Arrasate se encuentra con los problemas físicos de su goleador Manu del Moral, indiscutible a buen nivel, y la veteranía del eterno Julio Álvarez le puede mandar al banco a guardar reposo y así apostar por un equipo más combativo. El capitán, de origen venezolano, es el ejecutor de todas las acciones a balón parado pero lo ha jugado todo y con 35 años ha de dosificarse. En defensa, los rojillos han sufrido el revés a última hora al perder a su defensa Regalón por un proceso febril, por lo que el técnico recolocará a Orfila en el eje de la zaga.

Un clásico de esta categoría, un veterano de la Segunda División. El Numancia se ha consolidado en este escenario de plata y ahora su entrenador desea dotar de fortaleza defensiva a un conjunto con una artillería de calidad. Suele gustarse con la pelota en su poder y es tremendamente solvente en las jugadas de estrategia.

La estrategia

Precisamente la pizarra es una asignatura a corregir por el Cádiz CF, sin especialista a balón parado como quedaba patente en Reus, con tantos córners sin remate. La escuadra amarilla intentará meter intensidad desde el inicio como hiciera ante Mallorca y Getafe para tomar por sorpresa al adversario en una hora intempestiva.

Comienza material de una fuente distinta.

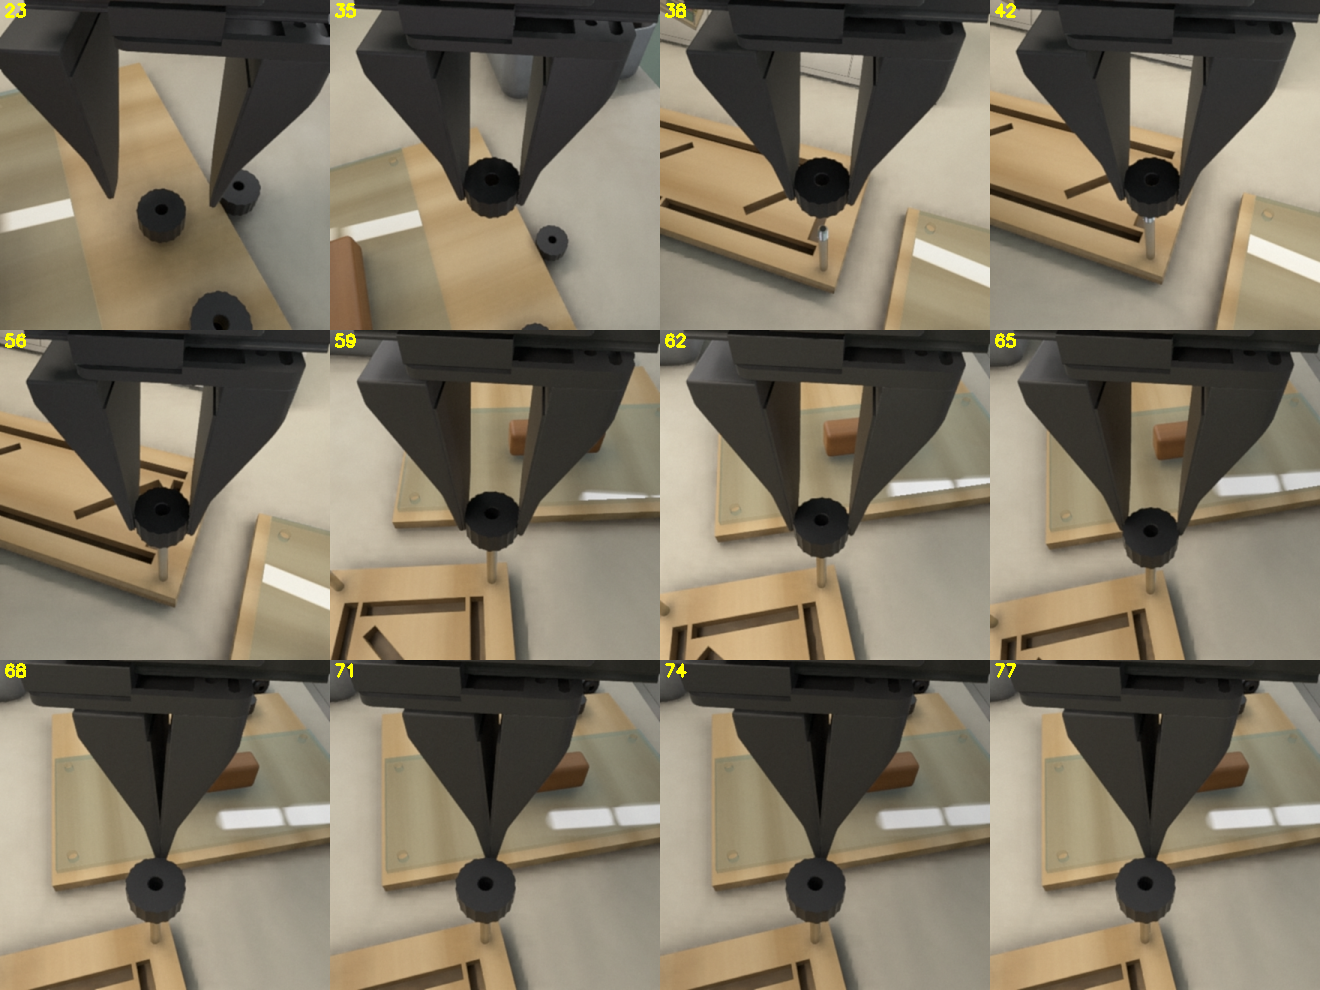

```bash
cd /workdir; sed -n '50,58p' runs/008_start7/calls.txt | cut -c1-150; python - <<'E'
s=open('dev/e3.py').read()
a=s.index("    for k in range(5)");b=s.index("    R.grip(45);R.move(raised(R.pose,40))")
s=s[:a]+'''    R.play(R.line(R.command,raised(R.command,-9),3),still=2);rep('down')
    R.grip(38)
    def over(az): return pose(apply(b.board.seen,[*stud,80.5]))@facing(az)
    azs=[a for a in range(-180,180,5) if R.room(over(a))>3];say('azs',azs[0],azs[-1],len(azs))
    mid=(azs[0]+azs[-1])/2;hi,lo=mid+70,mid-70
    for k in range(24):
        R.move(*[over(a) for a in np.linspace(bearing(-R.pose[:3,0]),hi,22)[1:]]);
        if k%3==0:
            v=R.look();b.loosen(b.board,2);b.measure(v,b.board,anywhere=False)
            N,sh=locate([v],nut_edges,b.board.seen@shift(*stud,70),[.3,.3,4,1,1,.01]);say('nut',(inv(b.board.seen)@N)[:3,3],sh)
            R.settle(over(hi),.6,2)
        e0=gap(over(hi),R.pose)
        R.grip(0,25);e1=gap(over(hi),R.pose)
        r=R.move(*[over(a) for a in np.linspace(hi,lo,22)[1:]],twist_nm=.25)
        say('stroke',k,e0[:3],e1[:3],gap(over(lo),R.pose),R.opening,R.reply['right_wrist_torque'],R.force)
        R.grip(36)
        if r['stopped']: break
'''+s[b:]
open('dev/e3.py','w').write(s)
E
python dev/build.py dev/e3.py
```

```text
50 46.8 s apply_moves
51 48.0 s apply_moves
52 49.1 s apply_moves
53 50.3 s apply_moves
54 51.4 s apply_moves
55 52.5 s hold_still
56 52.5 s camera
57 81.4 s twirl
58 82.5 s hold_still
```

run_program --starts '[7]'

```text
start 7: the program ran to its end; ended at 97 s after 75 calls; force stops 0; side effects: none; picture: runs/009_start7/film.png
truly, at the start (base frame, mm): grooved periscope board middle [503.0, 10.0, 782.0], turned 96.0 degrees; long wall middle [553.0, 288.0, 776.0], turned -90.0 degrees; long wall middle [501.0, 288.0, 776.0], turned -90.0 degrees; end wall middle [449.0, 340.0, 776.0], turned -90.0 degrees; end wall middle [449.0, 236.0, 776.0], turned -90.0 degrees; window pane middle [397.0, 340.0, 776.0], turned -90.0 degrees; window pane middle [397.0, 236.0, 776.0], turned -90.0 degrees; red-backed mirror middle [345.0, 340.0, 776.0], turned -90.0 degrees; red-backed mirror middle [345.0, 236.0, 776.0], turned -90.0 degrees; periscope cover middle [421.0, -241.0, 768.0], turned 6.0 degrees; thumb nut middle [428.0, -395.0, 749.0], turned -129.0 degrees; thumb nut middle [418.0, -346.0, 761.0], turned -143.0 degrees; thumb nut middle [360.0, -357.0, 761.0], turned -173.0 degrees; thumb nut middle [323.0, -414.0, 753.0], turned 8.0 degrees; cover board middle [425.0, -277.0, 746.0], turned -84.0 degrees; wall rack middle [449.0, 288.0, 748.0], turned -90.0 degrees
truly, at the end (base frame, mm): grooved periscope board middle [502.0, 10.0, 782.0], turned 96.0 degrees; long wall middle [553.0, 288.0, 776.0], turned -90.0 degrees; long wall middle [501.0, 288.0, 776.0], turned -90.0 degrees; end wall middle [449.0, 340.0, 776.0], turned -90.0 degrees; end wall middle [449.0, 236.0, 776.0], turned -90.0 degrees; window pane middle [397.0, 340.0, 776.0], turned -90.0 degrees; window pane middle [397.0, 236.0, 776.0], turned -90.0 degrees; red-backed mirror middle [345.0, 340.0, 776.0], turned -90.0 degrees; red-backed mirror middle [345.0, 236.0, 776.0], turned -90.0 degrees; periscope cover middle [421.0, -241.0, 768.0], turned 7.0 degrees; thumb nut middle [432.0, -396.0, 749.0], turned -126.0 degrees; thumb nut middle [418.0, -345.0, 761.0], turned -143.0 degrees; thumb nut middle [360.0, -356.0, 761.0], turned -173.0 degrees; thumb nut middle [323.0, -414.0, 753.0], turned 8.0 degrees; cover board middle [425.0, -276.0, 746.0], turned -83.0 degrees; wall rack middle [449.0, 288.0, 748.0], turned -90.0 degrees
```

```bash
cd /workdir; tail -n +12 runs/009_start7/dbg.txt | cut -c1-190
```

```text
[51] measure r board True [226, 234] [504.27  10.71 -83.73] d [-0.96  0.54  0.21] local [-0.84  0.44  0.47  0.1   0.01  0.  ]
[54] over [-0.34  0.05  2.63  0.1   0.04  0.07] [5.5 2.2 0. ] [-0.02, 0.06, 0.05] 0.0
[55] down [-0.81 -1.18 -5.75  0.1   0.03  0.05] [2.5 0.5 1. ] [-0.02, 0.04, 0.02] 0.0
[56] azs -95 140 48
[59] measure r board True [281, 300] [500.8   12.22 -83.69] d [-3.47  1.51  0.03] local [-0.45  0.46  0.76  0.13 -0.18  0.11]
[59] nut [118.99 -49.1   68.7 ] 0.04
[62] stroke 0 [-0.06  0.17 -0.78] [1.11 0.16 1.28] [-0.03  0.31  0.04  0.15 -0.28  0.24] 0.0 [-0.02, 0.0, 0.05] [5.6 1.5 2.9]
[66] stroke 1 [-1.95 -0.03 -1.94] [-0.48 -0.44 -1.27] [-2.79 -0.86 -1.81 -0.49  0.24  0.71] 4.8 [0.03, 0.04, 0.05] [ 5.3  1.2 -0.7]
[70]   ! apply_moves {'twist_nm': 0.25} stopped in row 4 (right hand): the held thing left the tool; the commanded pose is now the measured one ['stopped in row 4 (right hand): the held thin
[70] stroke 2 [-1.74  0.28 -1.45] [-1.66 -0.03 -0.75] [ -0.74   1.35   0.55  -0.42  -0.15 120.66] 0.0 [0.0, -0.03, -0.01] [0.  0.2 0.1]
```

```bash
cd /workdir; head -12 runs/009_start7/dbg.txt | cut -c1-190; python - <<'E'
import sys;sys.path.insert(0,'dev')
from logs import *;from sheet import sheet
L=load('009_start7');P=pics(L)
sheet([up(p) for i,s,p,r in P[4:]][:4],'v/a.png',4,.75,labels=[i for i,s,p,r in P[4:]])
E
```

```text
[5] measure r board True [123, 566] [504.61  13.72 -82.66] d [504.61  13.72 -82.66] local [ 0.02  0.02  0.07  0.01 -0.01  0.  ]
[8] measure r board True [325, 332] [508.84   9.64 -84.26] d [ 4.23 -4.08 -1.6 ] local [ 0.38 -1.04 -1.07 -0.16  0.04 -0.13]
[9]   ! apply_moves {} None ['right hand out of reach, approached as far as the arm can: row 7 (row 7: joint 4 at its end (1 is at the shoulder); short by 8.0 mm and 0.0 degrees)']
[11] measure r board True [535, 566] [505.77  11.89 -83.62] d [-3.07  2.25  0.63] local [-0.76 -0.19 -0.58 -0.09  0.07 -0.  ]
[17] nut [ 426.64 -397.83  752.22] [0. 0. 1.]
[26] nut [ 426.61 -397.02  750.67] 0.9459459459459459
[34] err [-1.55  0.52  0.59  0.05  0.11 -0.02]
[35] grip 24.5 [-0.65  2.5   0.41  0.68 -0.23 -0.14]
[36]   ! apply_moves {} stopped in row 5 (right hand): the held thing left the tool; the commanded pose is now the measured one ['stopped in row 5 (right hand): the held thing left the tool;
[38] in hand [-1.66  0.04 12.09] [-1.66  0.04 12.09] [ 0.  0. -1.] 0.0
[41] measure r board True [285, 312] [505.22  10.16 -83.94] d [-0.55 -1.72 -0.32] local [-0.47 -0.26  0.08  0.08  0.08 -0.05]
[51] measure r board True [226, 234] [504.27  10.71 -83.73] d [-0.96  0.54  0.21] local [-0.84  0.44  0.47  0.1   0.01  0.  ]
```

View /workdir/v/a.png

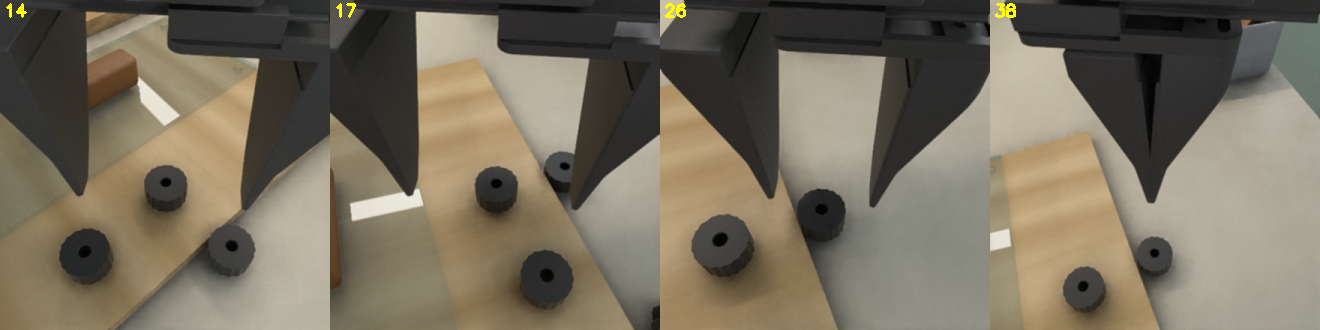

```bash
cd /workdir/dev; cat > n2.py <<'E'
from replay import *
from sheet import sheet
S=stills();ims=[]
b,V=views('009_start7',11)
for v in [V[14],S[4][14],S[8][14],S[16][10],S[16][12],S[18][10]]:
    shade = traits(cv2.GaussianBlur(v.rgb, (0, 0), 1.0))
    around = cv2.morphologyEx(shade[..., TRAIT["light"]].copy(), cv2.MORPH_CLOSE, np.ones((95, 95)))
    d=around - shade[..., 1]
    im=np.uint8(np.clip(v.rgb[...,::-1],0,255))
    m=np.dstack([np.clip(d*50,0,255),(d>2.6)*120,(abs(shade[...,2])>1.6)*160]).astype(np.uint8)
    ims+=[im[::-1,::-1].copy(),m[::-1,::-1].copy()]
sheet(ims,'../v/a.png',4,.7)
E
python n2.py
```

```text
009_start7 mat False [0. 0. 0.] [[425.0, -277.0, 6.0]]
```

El carácter y el esfuerzo no se negocian, si bien hay que ofrecer algo más en la faceta ofensiva, con alternativas al juego por banda si no funcionan los dos extremos. Numancia es la primera prueba y su desarrollo marcará el asalto del domingo ante el Oviedo, en el mismo escenario. Cervera y sus alumnos son conscientes de que hay que sumar en los dos o al menos rubricar una victoria para no comenzar a mirar las profundidades de la tabla.

La afición responderá pero se avecinan más asientos vacíos de los habituales porque un martes a las 22.00 no invita a acudir al fútbol en Carranza y menos para los seguidores allende la Tacita. Tampoco hay oferta entre abonados y pocos se rascarán el bolsillo. El cadista deberá hacer otro esfuerzo con la ilusión de irse a la cama con otro disfrute en el cuerpo en una semana larga de fútbol.